Weil für die Textgenerierung nur wenig Material verwendet wurde, hat der Computer eine vergleichsweise kleine Auswahl von Zufallsmöglichkeiten. Dadurch wirkt der Text logischer.

Nachdem nun an einem überschaubaren Text gezeigt wurde, dass die entsprechende Programmlogik funktioniert, ist es Zeit, einen grösseren Textkorpus zu verwenden.

Verwendung von Textkorpora

Während es noch vor wenigen Jahren äusserst schwierig war, insbesondere deutschsprachige Textkorpora zu finden, sind diese nun problemlos erhältlich. Eine gute Anlaufstelle ist beispielsweise der „Korpus einfaches Deutsch (KED)„. Dort findet man auch die Texte aus dem Klexikon. Da diese in der zum Herunterladen angebotenen ZIP-Datei als Einzeltexte vorliegen, führt man sie am besten via Kommandozeile zusammen. Unter Windows funktioniert dies mit folgendem Befehl:

type *.txt > klexikon.txt

Ob man anschliessend den Gesamttext noch von Interpunktionszeichen etc. säubert, muss man selbst entscheiden. Eine bereits überarbeitete Variante wird am Schluss dieses Beitrages zu Verfügung gestellt.

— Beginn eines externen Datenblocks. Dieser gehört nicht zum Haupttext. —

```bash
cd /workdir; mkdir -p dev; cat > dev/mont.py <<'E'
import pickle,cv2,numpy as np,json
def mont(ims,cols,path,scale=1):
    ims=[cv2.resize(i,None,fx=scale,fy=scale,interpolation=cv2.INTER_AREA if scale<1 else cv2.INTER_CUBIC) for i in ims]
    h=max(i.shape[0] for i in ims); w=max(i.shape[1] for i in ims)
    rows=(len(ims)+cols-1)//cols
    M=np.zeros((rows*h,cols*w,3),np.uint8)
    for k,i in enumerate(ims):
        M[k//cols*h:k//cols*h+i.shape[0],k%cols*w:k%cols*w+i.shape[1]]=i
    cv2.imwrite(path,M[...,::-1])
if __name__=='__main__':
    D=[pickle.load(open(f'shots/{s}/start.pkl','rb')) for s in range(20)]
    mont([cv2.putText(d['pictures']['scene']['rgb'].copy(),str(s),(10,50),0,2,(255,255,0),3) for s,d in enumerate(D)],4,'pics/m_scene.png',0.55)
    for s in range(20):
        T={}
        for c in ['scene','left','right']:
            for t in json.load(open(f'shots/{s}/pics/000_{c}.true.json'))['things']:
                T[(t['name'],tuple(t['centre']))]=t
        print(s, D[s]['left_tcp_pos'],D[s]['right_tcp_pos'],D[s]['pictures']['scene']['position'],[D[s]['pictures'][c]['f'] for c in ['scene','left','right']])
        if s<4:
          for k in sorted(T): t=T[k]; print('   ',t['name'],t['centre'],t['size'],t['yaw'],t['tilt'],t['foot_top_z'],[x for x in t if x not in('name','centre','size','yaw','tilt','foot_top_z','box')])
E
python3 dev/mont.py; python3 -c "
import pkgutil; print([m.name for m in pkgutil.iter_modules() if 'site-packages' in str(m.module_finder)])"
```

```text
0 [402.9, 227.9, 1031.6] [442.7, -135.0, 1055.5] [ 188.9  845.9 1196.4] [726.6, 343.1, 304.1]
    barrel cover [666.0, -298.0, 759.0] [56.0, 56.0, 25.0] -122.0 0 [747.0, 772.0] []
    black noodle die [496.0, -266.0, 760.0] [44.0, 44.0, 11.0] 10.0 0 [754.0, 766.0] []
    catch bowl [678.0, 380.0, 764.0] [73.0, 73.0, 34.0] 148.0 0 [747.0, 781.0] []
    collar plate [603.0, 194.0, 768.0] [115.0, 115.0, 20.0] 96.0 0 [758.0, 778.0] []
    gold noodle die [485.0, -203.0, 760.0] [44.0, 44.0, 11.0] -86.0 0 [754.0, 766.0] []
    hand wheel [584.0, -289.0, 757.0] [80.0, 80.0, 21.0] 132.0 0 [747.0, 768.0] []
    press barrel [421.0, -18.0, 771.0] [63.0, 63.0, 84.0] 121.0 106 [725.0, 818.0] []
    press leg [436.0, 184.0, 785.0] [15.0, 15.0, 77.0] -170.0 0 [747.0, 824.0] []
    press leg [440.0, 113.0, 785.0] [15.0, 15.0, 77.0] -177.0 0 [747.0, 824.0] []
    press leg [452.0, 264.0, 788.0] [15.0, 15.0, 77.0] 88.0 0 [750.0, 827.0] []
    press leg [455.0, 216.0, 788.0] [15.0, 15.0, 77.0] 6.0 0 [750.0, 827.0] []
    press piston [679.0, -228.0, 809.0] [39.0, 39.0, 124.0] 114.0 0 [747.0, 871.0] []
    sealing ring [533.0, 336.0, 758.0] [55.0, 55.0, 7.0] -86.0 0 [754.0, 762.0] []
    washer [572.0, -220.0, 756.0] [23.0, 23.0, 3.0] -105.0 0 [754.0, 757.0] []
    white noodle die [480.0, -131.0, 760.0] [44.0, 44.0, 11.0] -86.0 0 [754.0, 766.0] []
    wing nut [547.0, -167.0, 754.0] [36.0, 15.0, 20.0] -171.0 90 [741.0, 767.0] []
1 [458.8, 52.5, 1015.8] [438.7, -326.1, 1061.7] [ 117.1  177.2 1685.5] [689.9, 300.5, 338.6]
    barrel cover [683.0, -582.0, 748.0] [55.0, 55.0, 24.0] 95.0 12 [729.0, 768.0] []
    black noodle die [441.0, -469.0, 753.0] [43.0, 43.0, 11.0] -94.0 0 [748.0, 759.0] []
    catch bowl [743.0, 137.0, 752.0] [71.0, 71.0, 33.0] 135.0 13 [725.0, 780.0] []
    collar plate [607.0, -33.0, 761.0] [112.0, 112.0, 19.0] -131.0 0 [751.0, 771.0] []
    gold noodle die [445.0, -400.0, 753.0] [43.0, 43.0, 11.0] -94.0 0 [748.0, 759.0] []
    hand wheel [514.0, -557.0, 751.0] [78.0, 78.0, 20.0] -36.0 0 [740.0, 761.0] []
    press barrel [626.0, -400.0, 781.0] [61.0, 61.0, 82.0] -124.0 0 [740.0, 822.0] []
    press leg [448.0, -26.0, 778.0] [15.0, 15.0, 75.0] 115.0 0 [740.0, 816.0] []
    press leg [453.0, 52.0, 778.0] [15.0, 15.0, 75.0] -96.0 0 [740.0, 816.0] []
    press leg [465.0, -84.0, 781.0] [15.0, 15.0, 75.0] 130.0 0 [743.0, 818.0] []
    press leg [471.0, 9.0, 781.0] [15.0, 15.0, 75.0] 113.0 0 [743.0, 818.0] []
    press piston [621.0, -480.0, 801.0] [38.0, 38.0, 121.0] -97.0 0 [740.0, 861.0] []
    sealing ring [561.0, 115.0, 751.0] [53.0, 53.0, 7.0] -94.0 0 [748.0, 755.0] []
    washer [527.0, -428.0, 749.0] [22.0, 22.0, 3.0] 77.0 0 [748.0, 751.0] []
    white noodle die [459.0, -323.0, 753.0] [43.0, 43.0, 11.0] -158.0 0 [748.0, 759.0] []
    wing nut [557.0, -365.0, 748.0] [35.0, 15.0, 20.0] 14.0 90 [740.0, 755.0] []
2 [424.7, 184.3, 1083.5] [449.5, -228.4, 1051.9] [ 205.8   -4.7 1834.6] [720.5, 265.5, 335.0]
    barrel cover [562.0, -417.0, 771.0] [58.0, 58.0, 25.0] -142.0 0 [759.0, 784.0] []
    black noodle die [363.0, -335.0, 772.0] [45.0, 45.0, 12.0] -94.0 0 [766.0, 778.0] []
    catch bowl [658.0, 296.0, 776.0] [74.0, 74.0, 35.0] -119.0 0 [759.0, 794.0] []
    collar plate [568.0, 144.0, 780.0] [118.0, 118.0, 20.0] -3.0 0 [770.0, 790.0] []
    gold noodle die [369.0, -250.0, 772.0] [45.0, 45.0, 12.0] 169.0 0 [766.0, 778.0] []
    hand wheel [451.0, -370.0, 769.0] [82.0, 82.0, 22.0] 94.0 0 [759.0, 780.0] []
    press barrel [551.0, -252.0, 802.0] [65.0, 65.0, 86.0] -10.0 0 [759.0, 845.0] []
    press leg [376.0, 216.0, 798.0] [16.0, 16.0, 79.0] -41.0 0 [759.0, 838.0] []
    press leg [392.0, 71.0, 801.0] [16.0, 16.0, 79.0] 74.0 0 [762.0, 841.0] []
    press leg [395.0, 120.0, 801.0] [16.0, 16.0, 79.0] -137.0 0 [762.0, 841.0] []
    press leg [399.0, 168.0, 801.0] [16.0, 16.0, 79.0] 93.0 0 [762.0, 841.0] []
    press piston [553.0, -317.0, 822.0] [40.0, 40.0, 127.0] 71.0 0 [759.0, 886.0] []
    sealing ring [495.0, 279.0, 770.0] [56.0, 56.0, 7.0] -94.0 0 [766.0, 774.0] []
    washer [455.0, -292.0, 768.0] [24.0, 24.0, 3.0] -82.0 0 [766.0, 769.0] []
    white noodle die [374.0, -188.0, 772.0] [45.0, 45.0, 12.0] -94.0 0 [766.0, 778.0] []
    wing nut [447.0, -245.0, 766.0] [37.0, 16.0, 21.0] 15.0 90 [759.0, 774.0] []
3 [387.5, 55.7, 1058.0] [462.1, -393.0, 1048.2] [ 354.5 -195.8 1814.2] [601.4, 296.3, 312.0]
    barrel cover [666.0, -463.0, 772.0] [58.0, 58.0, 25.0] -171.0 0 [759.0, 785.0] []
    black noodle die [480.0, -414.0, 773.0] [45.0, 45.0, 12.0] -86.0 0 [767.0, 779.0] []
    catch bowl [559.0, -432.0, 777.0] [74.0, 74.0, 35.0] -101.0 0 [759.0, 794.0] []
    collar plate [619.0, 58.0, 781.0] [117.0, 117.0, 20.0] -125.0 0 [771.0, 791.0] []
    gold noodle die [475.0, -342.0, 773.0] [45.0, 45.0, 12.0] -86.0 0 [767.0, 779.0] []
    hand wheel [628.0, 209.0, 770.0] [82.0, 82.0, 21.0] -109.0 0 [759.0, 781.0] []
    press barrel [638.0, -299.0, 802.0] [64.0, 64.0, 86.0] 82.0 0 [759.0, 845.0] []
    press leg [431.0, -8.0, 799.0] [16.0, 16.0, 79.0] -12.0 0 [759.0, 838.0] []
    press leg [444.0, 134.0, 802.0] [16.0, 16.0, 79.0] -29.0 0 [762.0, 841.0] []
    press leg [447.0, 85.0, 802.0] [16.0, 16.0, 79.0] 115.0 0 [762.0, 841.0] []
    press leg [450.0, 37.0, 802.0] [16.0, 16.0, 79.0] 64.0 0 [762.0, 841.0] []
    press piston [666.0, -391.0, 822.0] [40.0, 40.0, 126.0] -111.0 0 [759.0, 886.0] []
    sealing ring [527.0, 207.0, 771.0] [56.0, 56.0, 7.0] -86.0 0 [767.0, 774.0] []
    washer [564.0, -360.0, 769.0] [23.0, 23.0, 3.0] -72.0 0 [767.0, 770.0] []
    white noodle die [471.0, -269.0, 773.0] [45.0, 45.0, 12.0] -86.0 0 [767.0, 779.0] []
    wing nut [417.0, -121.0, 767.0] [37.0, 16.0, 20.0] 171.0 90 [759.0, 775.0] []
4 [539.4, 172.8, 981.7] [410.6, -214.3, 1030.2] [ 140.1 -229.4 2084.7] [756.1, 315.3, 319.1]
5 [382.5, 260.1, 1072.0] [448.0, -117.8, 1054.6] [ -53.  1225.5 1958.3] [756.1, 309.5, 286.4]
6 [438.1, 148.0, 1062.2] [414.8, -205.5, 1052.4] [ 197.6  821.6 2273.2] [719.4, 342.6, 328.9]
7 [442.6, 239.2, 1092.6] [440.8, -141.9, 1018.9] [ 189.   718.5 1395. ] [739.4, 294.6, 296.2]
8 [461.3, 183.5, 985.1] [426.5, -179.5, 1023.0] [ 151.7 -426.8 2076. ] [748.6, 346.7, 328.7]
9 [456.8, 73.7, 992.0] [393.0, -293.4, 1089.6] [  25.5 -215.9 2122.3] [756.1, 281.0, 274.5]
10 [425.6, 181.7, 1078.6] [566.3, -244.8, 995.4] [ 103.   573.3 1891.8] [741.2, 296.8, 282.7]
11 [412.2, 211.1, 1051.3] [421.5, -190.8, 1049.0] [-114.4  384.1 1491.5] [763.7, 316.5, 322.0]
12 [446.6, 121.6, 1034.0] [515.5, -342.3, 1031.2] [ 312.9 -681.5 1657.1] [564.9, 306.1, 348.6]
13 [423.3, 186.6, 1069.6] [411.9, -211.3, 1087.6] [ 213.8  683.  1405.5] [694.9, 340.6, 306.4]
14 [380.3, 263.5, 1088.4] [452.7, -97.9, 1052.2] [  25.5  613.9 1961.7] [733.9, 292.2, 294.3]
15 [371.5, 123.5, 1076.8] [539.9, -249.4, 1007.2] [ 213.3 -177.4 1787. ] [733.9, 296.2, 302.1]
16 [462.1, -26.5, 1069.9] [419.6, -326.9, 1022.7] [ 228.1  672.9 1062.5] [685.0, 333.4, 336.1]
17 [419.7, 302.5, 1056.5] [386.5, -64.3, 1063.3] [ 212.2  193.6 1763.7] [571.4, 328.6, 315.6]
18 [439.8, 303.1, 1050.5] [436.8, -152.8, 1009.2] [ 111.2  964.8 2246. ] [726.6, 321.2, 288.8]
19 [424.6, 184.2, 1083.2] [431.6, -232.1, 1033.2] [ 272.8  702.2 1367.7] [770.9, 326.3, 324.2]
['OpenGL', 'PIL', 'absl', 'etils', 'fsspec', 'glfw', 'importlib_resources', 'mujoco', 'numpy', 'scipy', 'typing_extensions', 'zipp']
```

Um einen entsprechenden Text in Snap! zu verwenden, kann man diesen aus dem Dateimanager direkt in die Snap!-Umgebung hineinziehen. Anschliessend steht der Text als Variable zu Verfügung.

An dieser Stelle ist eine Warnung angebracht: Möchte man sein Werk in der Snap!-Cloud speichern, ist dabei zu beachten, dass Projekte nicht grösser als 10 MByte sein dürfen. Vor dem Speichern sollte man also die entsprechenden Daten wieder aus der Snap!-Datei löschen. Dazu stehen im Beispiel einige Blöcke zu Verfügung.

Versuch mit dem Gesamttext des Klexikons

Das Erzeugen des Wörterbuches aus dem Klexikon-Text funktioniert genau gleich wie oben beschrieben. Allerdings dauert dessen Generierung entsprechend länger. Auf einem einigermassen modernen Computer dauert die Berechnung zwischen ca. 5-10 Minuten.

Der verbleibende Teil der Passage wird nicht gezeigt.